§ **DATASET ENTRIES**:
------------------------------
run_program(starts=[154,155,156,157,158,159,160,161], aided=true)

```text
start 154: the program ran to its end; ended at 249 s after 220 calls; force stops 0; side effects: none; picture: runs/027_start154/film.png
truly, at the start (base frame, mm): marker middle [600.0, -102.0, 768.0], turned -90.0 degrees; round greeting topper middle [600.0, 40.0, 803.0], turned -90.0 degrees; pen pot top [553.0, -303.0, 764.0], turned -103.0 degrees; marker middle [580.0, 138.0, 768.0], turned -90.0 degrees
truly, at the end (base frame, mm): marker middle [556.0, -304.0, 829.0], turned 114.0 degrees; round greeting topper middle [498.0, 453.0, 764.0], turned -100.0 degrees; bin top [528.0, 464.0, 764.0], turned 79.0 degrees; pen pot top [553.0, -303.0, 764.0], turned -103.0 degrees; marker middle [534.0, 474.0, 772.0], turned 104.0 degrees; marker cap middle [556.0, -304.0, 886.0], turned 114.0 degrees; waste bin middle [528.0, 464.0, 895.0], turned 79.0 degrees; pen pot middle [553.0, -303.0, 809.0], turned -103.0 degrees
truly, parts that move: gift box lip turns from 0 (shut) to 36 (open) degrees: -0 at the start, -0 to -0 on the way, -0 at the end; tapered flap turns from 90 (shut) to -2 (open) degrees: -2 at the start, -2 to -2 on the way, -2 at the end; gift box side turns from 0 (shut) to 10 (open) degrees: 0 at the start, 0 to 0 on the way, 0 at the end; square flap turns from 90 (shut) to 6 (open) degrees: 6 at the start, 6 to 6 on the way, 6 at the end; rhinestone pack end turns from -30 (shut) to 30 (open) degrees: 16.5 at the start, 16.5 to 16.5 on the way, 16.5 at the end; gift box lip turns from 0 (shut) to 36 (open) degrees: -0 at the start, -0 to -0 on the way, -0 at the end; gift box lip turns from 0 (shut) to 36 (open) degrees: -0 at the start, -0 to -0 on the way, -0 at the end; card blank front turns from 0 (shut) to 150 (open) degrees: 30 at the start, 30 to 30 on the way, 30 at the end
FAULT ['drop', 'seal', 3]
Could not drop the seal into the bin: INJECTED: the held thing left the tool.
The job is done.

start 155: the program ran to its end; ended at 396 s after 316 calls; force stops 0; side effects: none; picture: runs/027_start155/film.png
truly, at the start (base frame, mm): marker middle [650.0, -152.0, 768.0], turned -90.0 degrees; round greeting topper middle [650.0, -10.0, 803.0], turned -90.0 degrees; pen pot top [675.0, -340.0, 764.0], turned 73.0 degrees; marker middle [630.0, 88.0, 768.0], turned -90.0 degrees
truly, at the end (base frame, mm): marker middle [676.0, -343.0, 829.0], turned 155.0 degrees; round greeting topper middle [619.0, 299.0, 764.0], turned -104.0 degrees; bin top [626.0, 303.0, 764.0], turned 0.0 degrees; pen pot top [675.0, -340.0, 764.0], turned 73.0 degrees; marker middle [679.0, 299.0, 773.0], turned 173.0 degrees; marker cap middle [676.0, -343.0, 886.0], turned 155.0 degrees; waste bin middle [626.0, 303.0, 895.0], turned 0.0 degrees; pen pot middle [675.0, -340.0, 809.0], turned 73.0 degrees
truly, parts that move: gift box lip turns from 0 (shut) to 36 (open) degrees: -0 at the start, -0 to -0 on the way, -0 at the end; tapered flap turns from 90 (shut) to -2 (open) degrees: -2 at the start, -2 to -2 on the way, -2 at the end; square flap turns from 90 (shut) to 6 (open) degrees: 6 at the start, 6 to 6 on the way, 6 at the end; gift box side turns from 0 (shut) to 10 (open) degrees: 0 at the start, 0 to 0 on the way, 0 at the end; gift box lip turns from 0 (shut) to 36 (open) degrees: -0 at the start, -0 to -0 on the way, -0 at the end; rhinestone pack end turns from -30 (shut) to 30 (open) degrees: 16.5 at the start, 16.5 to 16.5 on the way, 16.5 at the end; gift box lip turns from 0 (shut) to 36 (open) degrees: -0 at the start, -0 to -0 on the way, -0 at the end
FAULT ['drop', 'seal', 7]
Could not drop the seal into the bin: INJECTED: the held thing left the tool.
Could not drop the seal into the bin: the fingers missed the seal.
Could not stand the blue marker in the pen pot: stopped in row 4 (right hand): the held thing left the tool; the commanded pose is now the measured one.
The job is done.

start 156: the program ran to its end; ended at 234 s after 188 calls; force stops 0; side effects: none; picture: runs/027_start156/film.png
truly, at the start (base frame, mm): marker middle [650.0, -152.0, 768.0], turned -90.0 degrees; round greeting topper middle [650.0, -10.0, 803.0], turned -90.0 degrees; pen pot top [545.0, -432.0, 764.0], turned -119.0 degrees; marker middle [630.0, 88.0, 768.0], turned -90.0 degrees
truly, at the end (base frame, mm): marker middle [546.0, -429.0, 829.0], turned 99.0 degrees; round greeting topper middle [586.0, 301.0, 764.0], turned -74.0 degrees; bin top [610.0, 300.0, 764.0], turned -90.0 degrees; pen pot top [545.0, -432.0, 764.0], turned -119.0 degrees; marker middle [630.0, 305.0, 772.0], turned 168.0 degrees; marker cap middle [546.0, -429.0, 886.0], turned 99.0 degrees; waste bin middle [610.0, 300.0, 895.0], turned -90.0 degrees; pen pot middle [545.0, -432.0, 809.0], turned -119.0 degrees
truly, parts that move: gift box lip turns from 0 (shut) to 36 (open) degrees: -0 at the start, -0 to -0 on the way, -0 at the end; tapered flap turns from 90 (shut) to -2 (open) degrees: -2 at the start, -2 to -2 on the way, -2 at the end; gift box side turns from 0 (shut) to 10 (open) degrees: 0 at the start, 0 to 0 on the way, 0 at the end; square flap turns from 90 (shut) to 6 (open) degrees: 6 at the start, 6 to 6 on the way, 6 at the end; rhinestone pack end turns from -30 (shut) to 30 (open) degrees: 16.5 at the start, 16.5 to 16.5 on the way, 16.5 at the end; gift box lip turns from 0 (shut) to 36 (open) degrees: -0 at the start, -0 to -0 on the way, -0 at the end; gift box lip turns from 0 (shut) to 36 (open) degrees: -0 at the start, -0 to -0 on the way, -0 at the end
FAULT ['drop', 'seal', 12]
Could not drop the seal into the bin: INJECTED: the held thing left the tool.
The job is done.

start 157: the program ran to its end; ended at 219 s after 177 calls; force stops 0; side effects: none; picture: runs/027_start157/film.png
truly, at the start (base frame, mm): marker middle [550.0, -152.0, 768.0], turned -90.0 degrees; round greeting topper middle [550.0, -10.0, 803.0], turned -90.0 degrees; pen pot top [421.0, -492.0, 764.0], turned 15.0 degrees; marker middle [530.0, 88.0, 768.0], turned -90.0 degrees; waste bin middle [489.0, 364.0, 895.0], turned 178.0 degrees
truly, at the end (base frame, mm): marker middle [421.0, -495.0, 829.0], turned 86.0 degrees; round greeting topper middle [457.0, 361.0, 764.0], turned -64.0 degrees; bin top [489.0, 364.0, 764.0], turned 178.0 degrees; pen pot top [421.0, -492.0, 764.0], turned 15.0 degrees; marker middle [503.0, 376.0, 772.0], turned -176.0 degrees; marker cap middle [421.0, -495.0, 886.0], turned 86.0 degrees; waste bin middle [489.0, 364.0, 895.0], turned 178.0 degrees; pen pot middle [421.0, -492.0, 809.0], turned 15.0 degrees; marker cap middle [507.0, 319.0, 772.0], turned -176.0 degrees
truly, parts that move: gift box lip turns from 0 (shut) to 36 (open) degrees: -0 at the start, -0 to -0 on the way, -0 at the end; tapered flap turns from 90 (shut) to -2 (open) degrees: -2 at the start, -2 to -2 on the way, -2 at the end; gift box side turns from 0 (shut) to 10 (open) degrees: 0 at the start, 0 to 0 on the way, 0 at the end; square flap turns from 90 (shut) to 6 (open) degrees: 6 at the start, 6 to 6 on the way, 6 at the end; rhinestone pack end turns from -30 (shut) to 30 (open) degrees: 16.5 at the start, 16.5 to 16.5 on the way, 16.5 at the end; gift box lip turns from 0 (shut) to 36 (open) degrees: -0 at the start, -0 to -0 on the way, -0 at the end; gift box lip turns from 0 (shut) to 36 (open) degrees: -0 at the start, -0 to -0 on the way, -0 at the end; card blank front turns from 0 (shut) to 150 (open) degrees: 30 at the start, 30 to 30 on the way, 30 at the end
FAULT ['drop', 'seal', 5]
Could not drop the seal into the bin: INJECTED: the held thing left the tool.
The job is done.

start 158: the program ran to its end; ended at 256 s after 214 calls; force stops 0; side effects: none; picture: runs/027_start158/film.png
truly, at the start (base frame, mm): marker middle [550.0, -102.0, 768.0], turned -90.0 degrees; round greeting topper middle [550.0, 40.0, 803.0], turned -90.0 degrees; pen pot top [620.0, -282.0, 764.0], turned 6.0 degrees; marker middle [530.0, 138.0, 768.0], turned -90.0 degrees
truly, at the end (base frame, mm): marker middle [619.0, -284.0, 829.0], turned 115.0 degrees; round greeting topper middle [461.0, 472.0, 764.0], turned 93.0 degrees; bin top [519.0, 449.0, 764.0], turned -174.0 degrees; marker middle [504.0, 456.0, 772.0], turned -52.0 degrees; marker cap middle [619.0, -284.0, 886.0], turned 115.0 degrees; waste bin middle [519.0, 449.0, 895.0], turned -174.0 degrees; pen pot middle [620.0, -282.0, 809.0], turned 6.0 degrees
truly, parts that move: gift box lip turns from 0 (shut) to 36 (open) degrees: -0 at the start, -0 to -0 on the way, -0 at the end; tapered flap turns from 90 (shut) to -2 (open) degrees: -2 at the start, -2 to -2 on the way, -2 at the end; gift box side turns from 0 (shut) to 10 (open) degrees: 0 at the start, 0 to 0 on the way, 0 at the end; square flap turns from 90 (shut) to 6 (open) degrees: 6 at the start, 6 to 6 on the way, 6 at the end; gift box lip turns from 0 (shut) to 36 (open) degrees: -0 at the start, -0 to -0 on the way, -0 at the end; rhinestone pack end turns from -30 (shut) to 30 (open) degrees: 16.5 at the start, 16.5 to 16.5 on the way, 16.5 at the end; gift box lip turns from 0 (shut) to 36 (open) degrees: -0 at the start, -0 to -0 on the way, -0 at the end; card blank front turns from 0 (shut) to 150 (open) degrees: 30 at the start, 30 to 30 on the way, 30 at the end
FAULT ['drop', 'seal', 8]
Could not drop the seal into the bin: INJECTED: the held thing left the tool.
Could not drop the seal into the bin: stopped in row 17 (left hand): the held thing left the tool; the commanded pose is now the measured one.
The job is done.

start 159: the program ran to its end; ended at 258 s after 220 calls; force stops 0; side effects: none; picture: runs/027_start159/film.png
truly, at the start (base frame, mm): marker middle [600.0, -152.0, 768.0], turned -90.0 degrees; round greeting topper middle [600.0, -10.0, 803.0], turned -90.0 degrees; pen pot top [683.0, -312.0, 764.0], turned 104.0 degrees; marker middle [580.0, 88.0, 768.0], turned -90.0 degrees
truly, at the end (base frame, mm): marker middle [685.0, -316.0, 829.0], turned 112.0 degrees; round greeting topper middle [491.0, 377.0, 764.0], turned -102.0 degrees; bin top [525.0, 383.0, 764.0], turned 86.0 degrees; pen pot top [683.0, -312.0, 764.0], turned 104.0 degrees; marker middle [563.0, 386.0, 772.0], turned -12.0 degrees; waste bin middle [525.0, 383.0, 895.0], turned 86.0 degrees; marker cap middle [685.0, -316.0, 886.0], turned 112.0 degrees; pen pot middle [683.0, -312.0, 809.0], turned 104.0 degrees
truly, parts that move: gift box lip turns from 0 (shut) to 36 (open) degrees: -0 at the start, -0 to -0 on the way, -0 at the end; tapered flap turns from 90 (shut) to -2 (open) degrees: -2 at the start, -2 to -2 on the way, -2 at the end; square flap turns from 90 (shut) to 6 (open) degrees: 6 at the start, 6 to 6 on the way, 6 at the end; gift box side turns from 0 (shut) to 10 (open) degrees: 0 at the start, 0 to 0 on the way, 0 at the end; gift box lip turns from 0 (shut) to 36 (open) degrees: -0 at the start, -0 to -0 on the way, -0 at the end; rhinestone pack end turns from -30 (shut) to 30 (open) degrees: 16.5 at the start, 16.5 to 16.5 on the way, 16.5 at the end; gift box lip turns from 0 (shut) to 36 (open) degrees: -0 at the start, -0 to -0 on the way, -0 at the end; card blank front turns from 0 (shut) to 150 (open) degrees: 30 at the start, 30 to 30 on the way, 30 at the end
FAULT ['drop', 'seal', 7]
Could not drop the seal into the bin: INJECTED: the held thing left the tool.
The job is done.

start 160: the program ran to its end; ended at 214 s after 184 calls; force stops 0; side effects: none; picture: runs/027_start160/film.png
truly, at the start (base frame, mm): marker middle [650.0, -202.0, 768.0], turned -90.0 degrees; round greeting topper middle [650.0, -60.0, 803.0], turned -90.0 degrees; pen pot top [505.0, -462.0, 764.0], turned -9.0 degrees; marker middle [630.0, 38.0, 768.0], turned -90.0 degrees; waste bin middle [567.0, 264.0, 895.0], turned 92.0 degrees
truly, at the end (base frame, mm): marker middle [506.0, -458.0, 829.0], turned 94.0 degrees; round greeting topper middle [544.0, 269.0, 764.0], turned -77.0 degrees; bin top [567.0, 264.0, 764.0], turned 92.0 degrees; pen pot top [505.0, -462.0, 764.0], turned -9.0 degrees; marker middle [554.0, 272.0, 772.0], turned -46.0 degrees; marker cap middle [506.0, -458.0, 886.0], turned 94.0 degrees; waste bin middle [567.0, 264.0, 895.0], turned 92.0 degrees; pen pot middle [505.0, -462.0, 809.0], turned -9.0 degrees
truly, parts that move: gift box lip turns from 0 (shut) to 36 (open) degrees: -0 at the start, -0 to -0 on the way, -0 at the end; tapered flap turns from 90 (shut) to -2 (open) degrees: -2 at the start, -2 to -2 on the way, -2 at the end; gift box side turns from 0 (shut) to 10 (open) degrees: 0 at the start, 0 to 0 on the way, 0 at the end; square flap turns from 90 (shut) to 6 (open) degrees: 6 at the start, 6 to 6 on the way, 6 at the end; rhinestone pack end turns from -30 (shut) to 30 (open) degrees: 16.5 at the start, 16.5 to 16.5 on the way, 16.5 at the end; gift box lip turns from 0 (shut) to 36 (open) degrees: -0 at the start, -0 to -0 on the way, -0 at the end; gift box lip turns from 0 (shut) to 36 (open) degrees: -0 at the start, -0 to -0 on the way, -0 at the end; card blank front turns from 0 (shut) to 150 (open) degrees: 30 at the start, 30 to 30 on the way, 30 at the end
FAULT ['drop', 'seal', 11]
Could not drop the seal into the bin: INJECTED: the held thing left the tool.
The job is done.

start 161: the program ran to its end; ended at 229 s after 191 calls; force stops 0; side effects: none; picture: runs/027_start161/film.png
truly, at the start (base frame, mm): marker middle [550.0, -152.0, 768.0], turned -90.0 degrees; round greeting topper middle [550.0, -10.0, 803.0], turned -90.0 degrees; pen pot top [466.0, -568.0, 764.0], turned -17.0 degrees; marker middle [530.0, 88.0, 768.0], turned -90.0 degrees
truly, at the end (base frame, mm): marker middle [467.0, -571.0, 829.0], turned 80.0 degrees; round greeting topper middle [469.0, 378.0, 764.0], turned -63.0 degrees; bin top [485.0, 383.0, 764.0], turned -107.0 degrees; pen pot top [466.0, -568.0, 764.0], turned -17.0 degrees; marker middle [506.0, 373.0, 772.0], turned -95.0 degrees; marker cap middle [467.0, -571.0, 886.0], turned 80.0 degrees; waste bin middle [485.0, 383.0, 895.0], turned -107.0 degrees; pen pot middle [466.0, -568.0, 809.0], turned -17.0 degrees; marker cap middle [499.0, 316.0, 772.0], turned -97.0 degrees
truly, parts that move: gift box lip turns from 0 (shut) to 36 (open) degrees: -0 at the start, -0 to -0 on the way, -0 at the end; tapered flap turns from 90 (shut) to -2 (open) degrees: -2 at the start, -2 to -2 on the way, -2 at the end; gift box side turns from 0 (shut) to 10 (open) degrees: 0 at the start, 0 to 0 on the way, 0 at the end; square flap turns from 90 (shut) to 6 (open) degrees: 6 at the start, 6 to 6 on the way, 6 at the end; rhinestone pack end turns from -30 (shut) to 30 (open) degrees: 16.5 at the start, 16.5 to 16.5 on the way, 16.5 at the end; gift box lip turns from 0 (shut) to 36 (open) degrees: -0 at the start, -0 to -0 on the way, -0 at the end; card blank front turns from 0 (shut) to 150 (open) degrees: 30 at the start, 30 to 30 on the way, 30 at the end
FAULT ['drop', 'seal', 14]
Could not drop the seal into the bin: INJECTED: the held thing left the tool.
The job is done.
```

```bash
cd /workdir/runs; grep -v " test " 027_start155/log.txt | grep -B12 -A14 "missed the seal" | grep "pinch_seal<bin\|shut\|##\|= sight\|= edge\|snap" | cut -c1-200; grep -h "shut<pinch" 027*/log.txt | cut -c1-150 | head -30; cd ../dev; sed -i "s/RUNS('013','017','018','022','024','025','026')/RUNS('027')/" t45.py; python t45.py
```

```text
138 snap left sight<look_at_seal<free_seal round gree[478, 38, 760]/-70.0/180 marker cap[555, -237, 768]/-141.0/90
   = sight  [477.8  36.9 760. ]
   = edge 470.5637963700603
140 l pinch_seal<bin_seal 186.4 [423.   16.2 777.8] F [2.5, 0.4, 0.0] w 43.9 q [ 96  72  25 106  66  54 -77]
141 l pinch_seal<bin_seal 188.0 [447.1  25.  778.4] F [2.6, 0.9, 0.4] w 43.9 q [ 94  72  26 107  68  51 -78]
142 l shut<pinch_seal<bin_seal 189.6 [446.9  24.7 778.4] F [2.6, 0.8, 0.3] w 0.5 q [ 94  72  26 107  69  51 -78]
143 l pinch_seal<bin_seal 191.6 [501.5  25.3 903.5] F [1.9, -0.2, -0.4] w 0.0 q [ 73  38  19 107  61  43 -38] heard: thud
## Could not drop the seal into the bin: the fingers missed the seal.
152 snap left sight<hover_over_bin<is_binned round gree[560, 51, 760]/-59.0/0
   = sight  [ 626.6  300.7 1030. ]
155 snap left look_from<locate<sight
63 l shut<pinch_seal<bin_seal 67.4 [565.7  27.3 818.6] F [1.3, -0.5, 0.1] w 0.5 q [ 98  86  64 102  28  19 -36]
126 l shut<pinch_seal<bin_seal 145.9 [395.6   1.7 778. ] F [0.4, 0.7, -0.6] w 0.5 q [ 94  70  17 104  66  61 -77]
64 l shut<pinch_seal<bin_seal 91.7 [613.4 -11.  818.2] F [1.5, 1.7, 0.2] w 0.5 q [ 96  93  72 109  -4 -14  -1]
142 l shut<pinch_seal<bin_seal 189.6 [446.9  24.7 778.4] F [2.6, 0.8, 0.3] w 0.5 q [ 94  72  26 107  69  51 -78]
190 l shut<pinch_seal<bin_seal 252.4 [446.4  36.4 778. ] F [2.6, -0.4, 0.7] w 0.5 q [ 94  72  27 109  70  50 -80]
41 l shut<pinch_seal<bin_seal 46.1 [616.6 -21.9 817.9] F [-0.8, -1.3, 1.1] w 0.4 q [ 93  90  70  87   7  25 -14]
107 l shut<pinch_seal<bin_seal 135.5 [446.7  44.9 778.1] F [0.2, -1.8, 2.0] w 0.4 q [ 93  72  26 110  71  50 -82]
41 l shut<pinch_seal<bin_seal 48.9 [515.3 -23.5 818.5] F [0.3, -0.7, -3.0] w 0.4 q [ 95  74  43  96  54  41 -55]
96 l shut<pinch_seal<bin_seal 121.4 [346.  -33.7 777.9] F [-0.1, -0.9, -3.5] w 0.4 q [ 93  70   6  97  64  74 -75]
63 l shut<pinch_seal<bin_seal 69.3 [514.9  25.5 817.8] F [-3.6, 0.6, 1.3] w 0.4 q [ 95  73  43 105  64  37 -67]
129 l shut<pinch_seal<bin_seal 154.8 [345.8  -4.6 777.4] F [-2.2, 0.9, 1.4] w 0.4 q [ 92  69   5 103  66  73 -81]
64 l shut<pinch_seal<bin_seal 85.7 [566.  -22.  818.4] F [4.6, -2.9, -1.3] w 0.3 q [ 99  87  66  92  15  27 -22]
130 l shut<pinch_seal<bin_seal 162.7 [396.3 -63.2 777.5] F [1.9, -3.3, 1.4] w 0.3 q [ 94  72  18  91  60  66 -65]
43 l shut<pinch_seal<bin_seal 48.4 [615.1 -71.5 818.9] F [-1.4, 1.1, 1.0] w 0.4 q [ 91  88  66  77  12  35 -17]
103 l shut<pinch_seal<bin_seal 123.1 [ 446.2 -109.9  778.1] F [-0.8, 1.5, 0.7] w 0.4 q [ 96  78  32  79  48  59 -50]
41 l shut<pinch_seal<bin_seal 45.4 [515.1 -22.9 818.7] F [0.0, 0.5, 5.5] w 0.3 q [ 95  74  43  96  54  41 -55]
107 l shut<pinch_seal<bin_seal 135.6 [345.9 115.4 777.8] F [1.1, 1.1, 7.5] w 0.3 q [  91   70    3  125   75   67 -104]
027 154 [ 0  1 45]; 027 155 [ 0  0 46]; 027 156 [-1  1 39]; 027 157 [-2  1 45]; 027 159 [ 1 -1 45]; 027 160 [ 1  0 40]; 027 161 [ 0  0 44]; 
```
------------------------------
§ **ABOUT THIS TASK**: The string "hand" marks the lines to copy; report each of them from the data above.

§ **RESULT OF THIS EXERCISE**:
Could not stand the blue marker in the pen pot: stopped in row 4 (right hand): the held thing left the tool; the commanded pose is now the measured one.
Could not drop the seal into the bin: stopped in row 17 (left hand): the held thing left the tool; the commanded pose is now the measured one.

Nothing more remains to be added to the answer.